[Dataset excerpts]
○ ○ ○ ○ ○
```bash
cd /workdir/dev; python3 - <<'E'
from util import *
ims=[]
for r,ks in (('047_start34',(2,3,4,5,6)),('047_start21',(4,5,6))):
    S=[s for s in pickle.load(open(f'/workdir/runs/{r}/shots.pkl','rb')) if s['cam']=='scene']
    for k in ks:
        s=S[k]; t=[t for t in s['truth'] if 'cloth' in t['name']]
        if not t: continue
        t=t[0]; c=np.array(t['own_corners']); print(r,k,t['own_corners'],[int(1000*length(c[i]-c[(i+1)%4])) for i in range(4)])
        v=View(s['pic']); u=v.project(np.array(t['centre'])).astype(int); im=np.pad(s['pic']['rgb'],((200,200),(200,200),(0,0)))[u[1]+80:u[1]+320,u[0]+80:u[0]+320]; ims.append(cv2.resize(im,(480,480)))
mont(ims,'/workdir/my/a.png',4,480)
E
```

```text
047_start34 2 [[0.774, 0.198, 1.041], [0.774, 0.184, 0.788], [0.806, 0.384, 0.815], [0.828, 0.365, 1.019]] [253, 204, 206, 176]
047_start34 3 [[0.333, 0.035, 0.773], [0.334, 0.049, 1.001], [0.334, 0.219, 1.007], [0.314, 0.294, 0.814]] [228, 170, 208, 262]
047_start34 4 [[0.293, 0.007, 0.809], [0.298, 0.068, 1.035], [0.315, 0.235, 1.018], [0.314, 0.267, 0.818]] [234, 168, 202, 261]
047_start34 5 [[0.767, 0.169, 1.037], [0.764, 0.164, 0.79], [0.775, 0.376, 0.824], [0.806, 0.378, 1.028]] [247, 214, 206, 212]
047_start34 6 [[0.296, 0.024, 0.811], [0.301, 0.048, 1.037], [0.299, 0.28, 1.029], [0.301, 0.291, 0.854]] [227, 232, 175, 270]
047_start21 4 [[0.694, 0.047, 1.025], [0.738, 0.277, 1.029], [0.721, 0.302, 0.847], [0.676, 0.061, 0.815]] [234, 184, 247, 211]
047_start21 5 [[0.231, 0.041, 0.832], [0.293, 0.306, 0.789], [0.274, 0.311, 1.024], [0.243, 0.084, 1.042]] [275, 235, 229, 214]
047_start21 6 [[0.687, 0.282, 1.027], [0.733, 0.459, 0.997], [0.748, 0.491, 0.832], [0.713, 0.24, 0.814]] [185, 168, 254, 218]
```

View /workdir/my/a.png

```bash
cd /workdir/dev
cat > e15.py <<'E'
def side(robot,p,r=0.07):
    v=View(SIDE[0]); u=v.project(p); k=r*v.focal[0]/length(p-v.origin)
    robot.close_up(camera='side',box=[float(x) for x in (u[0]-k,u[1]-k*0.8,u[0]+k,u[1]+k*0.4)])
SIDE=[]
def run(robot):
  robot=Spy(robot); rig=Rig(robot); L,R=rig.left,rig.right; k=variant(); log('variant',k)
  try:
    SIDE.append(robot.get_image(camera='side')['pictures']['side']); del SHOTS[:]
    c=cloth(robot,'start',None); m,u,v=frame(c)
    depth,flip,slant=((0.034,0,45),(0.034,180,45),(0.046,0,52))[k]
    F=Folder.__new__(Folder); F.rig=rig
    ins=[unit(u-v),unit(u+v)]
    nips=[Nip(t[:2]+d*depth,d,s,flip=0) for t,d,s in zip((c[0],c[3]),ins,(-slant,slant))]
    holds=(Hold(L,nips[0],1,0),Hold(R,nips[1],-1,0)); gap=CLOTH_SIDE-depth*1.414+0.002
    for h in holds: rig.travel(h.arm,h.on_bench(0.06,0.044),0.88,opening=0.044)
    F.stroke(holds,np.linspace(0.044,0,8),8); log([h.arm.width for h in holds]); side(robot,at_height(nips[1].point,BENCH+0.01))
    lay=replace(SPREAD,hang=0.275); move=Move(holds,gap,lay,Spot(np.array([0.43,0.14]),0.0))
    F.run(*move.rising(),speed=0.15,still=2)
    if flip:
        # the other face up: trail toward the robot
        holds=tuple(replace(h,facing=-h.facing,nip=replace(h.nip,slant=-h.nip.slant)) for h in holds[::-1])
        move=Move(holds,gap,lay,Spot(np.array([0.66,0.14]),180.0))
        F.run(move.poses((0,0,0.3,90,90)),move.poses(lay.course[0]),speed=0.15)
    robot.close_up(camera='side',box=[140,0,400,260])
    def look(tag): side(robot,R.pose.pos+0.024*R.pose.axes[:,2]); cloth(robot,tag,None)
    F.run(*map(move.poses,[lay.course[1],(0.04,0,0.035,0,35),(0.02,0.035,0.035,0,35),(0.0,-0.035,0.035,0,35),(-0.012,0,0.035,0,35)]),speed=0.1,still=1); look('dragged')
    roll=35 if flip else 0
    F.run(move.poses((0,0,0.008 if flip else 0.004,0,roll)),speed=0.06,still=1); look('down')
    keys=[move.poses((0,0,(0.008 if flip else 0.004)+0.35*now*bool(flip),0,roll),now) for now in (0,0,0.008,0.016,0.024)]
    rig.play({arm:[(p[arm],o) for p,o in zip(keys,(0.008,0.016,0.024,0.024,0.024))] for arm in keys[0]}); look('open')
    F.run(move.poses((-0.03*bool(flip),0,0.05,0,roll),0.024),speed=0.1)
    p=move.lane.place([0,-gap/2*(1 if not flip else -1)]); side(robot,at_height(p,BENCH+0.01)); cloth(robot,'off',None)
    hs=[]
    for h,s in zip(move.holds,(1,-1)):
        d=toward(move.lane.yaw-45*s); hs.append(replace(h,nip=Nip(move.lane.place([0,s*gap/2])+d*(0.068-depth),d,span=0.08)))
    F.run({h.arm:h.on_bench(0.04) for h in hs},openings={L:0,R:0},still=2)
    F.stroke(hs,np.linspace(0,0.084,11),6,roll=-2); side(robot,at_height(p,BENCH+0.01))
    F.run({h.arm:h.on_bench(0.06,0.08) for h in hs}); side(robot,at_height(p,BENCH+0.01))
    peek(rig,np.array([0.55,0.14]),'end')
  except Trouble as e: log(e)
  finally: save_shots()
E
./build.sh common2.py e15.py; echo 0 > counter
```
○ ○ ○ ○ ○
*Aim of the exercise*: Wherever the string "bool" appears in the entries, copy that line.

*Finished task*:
    keys=[move.poses((0,0,(0.008 if flip else 0.004)+0.35*now*bool(flip),0,roll),now) for now in (0,0,0.008,0.016,0.024)]
    F.run(move.poses((-0.03*bool(flip),0,0.05,0,roll),0.024),speed=0.1)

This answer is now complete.